My husband works really hard on a garden each spring and it pays off.   This year we've had tons of squash and zucchini, potatoes, onions, jalapenos, bell peppers, banana peppers (not sure if that's the right name), & corn.  Yummy:-)

I got a nice surprise in the mail this week.  I ordered some jewelry from Laura @ Bits of Splendor and it came in.  Super cute.  Love it!  You should check our her shop it you haven't already.



It was time for a manicure when we got back.  I have my manicures done with the OPI gel polish.  It is great and lasts for around 2-2 1/2 weeks.  I had stopped getting my nails done when I switched jobs, but I just love it and decided to start again.  Just makes me feel more polished (no pun intended) and together.

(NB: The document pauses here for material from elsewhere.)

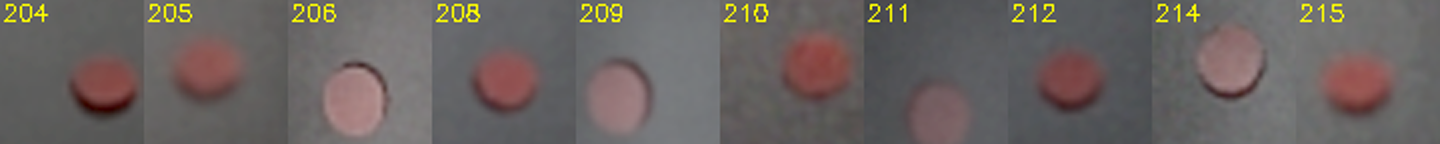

We've been in desperate need of rain where I live and last night we had a pretty good thunderstorm.  So good in fact, that our power was out for an hour and a half.  Small price to pay so that the famers could get some much needed relief.  The boys and I were here alone and we decided to head to town to get something to eat since the lights were out.  On the way to town we saw the biggest and most beautiful rainbow I've ever seen.  It was possibly the only complete rainbow I've seen.  Some people in town actually got pictures of a double rainbow.  I didn't, but here's what I did get.



This was the sunset after the storm.  It was beautiful.



I went to my favorite flea market today and found so much stuff I wanted.  I came across this cute (already painted) magazine rack that perfectly matches the curtains in my 2-year-old's room.  I'm working on his transition to "big boy" room and I've decided to go with lots of bright colors.  I've ordered some prints from naptime diaries and I can't wait to get them in and get the room all together.  Here's my find.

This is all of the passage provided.